Von diesem Plateau führte der Finnkong-"Boulevard" bis ganz hinunter in die Bucht. Unten war er schließlich grasbewachsen, was das Gehen angenehmer machte. Ich sah auch die steinerne Einfassung des Baches, die Reste der Brückenpfeiler und eine Reihe von Hausfundamenten, die allerdings teilweise schon vom Gras überwuchert waren. Unten am Meer waren einige halbverfallene Bootsanlegestellen und die vermoderten Pfosten von alten Ruderhütten (nw. Rorbuer) zu sehen.
Der Grund, warum ich mich für die Finnkongkeila interessierte, lag aber nicht so sehr in ihrer Geschichte, die ich erst nach und nach erfuhr, sondern vielmehr an dem Umstand, dass ich im Jahr 2012 genau gegenüber auf der anderen Seite des Tanafjorden sechs Wochen mit meinem Zelt in der Bukkekeila verbracht und dabei täglich zur Finnkongkeila herübergeblickt hatte. Der Name hatte mich schon damals fasziniert. Und auch die Tatsache, dass Menschen an diesem schwer zugänglichen Ort gelebt hatten.
Nach einem Spaziergang entlang der Uferpromenade und einer ausgiebigen Rast schickte ich noch eine sms aus der Finnkongkeila an meine Freunde in Berlevåg und machte mich dann wieder auf den Rückweg zu meinem Zelt. Nachdem ich die Steilpassage überwunden hatte, marschierte ich in Gedanken an diese alte Siedlung versunken entlang des Baches weiter in Richtung zu meinem Zelt. Bis mir plötzlich auffiel, dass das Gelände völlig unbekannt aussah. Was war los? Wie sich herausstellte, hatte der Bach hier von mehreren Seiten Zuflüsse, und ich war irgendwo an einem falschen Zufluss weitergegangen. Leider war das Gelände hier so unübersichtlich und weitläufig, dass mir nichts anderes übrig blieb, als zurückzugehen bis oberhalb des Steilhangs, und dann sehr konzentriert nochmals bachaufwärts zu gehen, um mich nicht wieder zu verlaufen. Denn mein GPS-Gerät hatte ich diesmal leider nicht dabei.
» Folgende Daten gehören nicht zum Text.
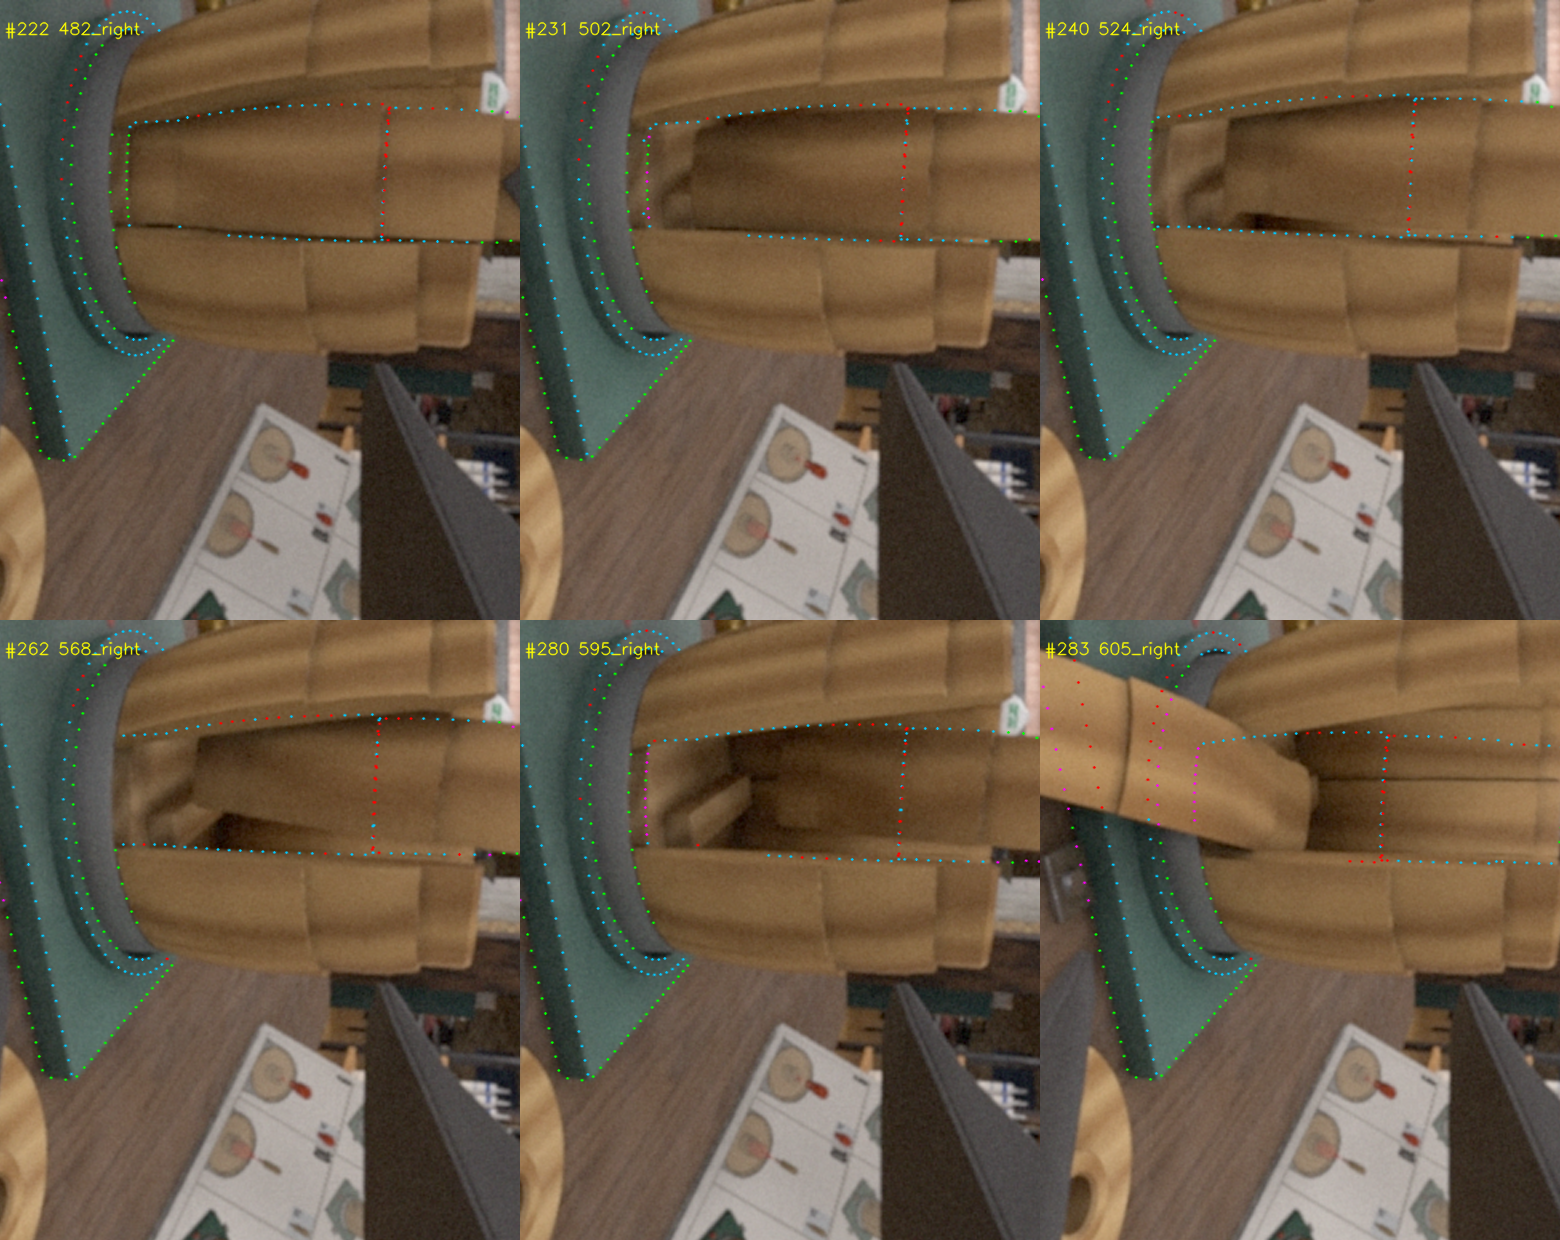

Endlich tauchte mein kleines rotes Zelt vor mir auf.
Mein Zeltplatz oberhalb der Finnkongkeila
Dieter hatte mir mittlerweile auf meine sms geantwortet. Er selbst war heute mit seinem Bruder im Storelvdalen auf Tour. Und seine Frau Daniela arbeitete im Glasstudio.
Ich hab dann noch Wäsche gewaschen und ein Turmat zubereitet. Aber ich hatte kaum Appetit, hatte heute auch meine beiden Jausenriegel wieder unverzehrt zurückgebracht. Vermutlich hing das mit meiner Verkühlung zusammen, die immer unangenehmer wurde. Jedes Schlucken und jeder Hustenanfall taten weh, und der Schnupfen wurde auch immer schlimmer. Nun war mir klar, warum ich zu Beginn der Tour auf dem Weg zum Tyfjorden so knieweich war. Ich nahm homöopathische Mittel gegen Erkältung, die ich dabei hatte, in der Hoffnung, dass es am nächsten Tag besser würde.
Montag, 8. Juli 2014
07:00 Früh:
Soeben hat mich ein Rotfuchs besucht, der sich bis etwa sechs Meter vor mein Zelt wagte und dann zu meiner Pinkelstelle lief, dort markierte, und schließlich hinunter zum Bach trottete. Scheu schien er nicht zu sein, eher neugierig.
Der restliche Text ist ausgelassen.